Face au dérèglement climatique, les pépiniéristes du Rhône doivent s'adapter et nos jardins vont changer. Désormais, on recherche des espèces capables de s'adapter au manque d'eau et aux fortes chaleurs... quitte à cultiver des plants originaires de Nouvelle-Zélande ou du Mexique.
Moins 59% de précipitations entre 1991 et 2021, c'est une réalité qui nous impose de nous adapter. Et dans nos jardins quoi planter ? A la Pépinière Simavert, à Simandres près de Lyon, Pierre Perrin déambule au gré des allées. Voilà plus de trente ans que cet homme cultive des plantes ornementales. "J’ai repris l’exploitation de mes parents. Petit, je les aidais déjà", raconte-t-il. Au fil des années, ses serres ont beaucoup changé. Des espèces ont dû être abandonnées, et d’autres se sont ajoutées. "Je cultive même des plantes que je ne connaissais pas il y a dix ans !", lâche-t-il, un brin rieur. Il a fallu prendre en compte le dérèglement climatique.

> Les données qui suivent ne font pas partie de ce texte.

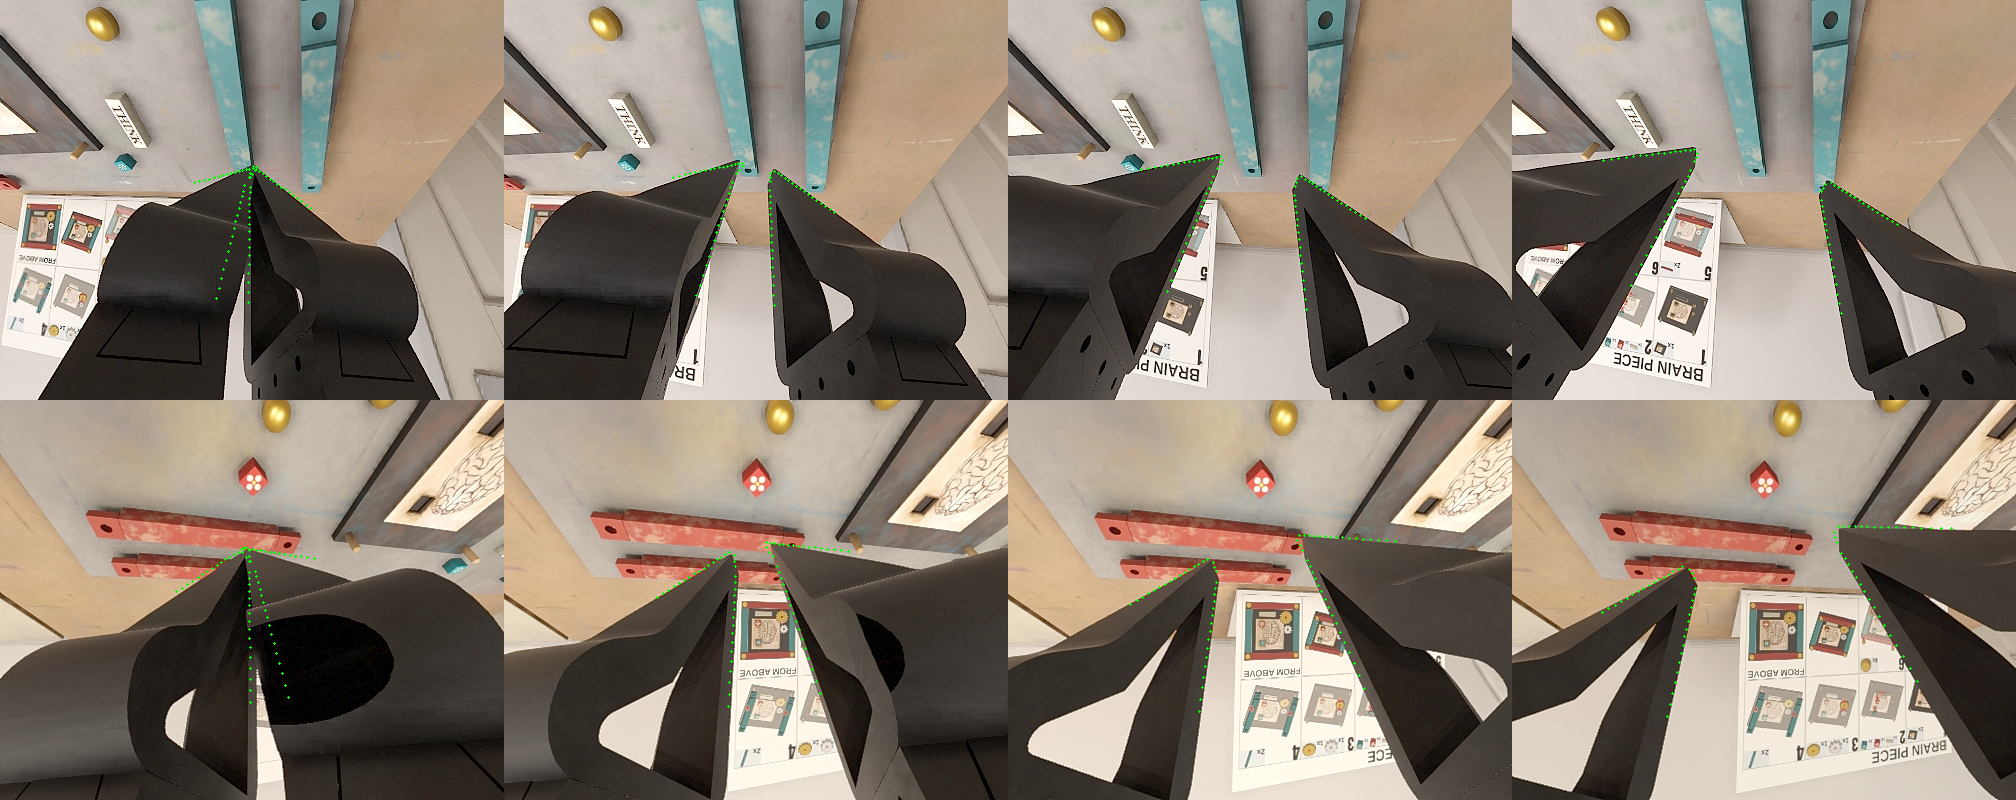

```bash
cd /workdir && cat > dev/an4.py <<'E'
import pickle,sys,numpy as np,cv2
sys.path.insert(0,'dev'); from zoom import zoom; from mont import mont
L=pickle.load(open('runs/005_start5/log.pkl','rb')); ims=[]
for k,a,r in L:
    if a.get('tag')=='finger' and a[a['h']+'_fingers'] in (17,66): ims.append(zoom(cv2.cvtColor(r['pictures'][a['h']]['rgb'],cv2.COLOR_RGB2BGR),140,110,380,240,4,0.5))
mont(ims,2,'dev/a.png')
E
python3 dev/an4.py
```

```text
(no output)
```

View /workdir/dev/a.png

Des plantes originaires de Nouvelle-Zélande, Nouvelle Calédonie, Mexique...
Le mois d’octobre 2022 semble symptomatique de ces changements météorologiques. La région a connu des records de température, et le thermomètre a même frisé les 25°C par endroits. Autant de facteurs inédits qui conduisent les pépiniéristes à adapter leurs cultures. Dans les serres de Pierre Perrin, il y a désormais des plantes méditerranéennes, mais aussi des espèces venues de bien plus loin. Il lance : "Nous cultivons des Phormium, aussi appelés lin de Nouvelle-Zélande !"
Du lin de Nouvelle-Zélande donc, à côté des plants de Yucca qui poussent habituellement au Mexique, ou encore des Pittosporum qui se trouvent généralement en Nouvelle-Calédonie. Le pépiniériste reprend : "Ce sont les plantes qui s’acclimatent le mieux à la chaleur, et qui demandent moins d’eau… Et les clients en réclament de plus en plus !"
J’essaye de planter des arbres fruitiers moins classique, des jujubiers, des oliviers, des amandiers, des pistachiers
Valentine Prinet, Pépiniériste Collonges-au-Mont-d'Or
Une croissance dépendante des saisons
Valentine Prinet, pépiniériste au Jardin comestible de Collonges-au-Mont-d'Or, se lance, quant à elle, dans la "recherche" de nouvelles espèces à cultiver. "J’essaye de planter des arbres fruitiers moins classiques : des jujubiers, des oliviers, des amandiers, des pistachiers", explique-t-elle. Car la croissance des arbres, dépendante des saisons, est chamboulée par le dérèglement climatique. "Il faut trouver des plantes qui s’adaptent à la sécheresse, mais aussi aux gelées tardives, s’inquiète-t-elle. Ce n’est pas que ces gelées arrivent plus tard en hiver, c’est plutôt que les plantes, fortes d’un climat qui leur est favorable, débourrent plus tôt. Leurs bourgeons se développent donc de manière précoce au printemps."
Face à ces changements, Pierre Perrin observe sans cesse la météo et tâtonne : "Dans mon cas, ce n’est pas tant la douceur de l’automne qui est un problème pour la végétation, mais plutôt la canicule et le manque d’eau prolongé de cet été." S’il pointe la sécheresse du doigt, les fortes pluies de septembre combinées aux températures quasi estivales d’octobre ont heureusement permis aux plantes de croître. Il conclut : "La seule incertitude reste l’hiver : s’il est précoce, alors les plantes ne pourront s’adapter à des changements si brusques."
Changer de méthode
Au-delà des nouvelles cultures, comment adapter les anciennes productions ? Pour les pommiers, les abricotiers, et tous les arbres fruitiers que Valentine Prinet a l’habitude de planter, il lui est maintenant nécessaire d’innover, de changer sa manière de cultiver. "Ce qu’il faut, ce sont des arbres qui ont des racines profondes, affirme-t-elle. Nous greffons les arbres sur des systèmes racinaires différents d’auparavant".
Mais il est parfois difficile de contrôler la croissance de ces cultures "habituelles" : "Prenons l’exemple des pommiers. Ces arbres requièrent un besoin en vernalisation, c’est-à-dire qu’ils nécessitent des heures de froid pour produire des fruits. Or, si l’hiver est doux, cela devient plus compliqué." Ses pommiers et ses poiriers ont déjà commencé à fleurir… Un phénomène inhabituel en automne. "Comme les saisons que nous vivons", conclut Valentine Prinet. Avant de repartir travailler dans son verger.